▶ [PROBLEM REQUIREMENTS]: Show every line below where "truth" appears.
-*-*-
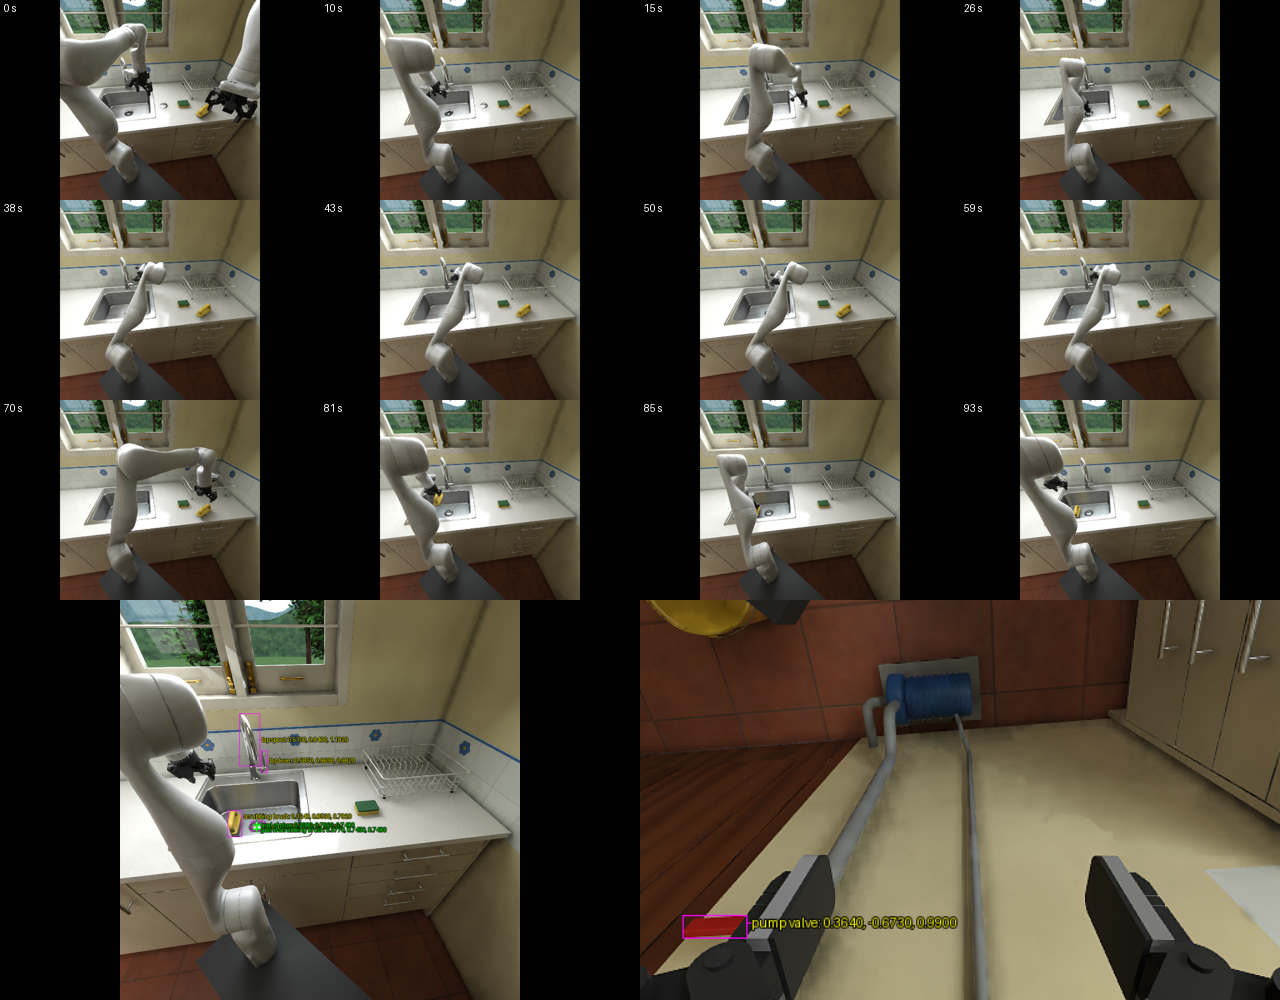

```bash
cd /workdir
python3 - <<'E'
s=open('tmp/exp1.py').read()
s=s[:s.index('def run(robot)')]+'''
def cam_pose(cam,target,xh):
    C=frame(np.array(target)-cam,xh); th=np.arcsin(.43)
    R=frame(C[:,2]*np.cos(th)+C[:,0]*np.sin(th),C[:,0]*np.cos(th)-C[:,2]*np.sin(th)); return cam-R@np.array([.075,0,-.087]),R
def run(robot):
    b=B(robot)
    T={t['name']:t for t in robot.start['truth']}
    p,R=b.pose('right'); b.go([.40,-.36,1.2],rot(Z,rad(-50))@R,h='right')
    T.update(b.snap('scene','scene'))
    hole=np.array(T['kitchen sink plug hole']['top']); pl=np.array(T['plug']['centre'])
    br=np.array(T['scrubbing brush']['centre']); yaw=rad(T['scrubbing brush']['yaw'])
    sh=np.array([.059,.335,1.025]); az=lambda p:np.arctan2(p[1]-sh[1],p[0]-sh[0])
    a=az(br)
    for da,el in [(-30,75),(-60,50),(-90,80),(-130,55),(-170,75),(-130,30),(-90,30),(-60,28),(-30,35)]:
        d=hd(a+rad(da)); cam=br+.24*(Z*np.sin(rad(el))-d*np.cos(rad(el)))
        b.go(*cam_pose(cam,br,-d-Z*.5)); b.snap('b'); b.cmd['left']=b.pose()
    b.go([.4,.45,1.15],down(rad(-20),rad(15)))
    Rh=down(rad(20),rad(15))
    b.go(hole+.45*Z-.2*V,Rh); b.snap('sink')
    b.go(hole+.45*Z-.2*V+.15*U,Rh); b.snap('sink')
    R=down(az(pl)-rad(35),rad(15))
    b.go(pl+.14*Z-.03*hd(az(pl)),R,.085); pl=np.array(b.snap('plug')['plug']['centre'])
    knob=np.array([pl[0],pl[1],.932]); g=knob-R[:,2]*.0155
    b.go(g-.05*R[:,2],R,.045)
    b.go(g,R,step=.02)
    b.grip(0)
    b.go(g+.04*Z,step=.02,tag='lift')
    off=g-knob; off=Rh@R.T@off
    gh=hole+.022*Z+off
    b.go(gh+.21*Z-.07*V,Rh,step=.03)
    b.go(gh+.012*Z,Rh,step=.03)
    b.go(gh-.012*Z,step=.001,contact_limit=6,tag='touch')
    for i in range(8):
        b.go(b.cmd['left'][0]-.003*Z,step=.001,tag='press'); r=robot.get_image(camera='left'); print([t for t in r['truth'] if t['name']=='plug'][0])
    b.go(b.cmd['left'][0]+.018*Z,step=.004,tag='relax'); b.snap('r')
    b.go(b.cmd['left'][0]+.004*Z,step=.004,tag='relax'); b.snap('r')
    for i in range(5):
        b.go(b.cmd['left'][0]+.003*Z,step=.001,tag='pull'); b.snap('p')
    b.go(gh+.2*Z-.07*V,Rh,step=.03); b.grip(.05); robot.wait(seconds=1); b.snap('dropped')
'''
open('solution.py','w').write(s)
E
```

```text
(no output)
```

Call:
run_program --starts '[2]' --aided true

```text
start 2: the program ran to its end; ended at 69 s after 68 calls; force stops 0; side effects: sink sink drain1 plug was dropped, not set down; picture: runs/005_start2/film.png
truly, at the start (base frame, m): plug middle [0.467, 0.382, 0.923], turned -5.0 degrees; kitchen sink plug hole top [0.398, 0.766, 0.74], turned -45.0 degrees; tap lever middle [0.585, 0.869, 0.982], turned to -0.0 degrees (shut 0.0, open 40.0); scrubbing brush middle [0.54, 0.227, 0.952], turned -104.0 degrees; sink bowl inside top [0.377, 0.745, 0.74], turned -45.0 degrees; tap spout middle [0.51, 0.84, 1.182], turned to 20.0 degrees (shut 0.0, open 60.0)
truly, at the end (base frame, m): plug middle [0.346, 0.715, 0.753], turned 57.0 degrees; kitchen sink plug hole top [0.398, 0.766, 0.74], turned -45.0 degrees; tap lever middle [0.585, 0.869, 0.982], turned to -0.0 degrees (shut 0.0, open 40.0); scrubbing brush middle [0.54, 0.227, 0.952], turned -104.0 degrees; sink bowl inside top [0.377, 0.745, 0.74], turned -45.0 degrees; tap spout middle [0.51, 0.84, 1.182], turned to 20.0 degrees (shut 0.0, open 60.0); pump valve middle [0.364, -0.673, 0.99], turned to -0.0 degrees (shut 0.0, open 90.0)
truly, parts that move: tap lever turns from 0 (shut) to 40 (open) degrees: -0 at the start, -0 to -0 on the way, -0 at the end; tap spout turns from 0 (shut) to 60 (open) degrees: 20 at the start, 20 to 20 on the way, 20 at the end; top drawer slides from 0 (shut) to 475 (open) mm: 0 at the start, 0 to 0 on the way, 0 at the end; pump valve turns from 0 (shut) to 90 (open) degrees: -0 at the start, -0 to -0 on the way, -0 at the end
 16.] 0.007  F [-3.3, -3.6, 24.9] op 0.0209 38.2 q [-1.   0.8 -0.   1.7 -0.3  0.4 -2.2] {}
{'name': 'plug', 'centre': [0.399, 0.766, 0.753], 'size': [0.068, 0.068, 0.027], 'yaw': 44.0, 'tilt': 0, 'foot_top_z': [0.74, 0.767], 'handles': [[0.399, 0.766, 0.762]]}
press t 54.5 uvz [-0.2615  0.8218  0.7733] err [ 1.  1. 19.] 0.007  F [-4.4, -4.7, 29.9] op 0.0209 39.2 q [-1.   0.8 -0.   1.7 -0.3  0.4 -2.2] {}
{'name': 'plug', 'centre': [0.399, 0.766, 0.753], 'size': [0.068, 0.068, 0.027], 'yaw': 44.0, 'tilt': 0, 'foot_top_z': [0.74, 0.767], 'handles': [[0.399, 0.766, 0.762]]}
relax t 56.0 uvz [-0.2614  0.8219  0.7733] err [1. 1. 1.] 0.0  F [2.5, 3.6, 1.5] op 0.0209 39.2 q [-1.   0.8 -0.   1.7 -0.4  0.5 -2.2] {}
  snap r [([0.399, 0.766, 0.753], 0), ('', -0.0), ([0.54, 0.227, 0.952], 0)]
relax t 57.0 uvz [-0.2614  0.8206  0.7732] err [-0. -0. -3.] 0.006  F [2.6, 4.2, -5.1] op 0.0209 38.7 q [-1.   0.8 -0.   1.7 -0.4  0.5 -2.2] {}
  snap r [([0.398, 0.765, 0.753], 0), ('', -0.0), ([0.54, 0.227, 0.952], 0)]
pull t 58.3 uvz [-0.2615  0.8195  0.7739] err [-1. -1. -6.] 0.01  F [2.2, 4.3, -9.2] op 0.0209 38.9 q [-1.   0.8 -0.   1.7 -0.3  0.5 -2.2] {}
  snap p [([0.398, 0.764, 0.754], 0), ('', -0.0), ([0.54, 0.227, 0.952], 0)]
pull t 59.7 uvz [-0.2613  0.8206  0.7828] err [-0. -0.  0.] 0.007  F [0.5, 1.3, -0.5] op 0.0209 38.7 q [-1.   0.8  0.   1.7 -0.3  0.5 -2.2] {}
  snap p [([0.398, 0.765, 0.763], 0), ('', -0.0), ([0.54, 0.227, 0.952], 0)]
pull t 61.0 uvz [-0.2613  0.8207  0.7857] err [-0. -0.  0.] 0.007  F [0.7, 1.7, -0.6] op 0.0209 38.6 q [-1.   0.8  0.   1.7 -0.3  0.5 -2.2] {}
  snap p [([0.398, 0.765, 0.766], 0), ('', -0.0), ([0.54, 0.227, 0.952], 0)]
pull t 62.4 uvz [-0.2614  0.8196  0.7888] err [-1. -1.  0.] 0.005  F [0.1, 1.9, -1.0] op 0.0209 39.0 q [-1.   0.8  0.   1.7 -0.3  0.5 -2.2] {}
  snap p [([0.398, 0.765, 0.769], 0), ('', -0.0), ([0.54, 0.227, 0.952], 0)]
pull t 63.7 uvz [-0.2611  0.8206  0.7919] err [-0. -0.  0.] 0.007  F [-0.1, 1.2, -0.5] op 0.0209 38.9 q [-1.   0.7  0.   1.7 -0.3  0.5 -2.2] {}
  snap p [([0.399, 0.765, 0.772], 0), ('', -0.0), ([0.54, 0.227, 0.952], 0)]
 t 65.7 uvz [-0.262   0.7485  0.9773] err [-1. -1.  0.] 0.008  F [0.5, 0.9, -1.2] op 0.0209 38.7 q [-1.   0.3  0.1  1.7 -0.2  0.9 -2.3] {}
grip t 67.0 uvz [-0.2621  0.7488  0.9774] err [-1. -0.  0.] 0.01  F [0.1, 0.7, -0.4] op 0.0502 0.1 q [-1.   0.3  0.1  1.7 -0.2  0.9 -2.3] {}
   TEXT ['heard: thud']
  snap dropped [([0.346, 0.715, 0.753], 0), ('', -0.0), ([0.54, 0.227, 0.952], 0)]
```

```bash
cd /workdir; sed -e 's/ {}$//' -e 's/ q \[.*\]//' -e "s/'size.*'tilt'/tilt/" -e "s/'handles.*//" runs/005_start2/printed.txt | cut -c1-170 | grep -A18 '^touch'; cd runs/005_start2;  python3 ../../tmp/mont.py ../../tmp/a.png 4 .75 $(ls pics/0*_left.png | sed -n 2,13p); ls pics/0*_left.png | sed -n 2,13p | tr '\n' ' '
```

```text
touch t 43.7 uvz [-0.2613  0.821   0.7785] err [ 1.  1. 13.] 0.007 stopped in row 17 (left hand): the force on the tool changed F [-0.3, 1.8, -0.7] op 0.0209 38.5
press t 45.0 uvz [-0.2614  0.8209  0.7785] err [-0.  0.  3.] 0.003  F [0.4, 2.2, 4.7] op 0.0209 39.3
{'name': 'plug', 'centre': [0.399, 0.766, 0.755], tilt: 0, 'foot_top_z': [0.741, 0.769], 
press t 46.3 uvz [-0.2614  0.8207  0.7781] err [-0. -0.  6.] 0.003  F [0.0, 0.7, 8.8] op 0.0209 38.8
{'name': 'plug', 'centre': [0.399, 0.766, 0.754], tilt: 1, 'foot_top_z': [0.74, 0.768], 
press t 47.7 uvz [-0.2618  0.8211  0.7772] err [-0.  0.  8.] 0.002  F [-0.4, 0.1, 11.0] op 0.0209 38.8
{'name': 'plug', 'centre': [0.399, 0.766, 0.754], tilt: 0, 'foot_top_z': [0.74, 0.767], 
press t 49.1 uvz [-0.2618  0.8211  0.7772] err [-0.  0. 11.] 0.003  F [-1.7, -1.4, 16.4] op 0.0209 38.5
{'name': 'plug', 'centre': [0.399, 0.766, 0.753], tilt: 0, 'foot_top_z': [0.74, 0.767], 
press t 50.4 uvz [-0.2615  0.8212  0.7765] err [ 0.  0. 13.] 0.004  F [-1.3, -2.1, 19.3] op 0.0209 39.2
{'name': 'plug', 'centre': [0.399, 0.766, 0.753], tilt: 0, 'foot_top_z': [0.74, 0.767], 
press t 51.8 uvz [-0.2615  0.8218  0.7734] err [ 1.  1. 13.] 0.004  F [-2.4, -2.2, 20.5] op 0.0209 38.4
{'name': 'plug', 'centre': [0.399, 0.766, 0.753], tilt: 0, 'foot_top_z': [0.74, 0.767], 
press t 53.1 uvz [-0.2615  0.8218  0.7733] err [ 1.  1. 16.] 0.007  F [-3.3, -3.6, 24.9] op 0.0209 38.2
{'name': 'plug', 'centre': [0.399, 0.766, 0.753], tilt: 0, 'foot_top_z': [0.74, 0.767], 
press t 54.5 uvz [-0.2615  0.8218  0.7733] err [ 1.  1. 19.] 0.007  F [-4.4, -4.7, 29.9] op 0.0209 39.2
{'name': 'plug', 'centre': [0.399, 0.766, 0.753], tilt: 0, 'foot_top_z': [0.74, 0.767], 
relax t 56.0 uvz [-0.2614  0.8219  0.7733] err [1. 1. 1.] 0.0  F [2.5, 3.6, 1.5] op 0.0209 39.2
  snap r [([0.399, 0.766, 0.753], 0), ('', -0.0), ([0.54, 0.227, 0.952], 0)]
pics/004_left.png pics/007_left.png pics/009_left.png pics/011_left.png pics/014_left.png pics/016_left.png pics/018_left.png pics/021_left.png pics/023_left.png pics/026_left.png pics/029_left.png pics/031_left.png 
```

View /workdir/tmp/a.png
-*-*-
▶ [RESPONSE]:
    T={t['name']:t for t in robot.start['truth']}
        b.go(b.cmd['left'][0]-.003*Z,step=.001,tag='press'); r=robot.get_image(camera='left'); print([t for t in r['truth'] if t['name']=='plug'][0])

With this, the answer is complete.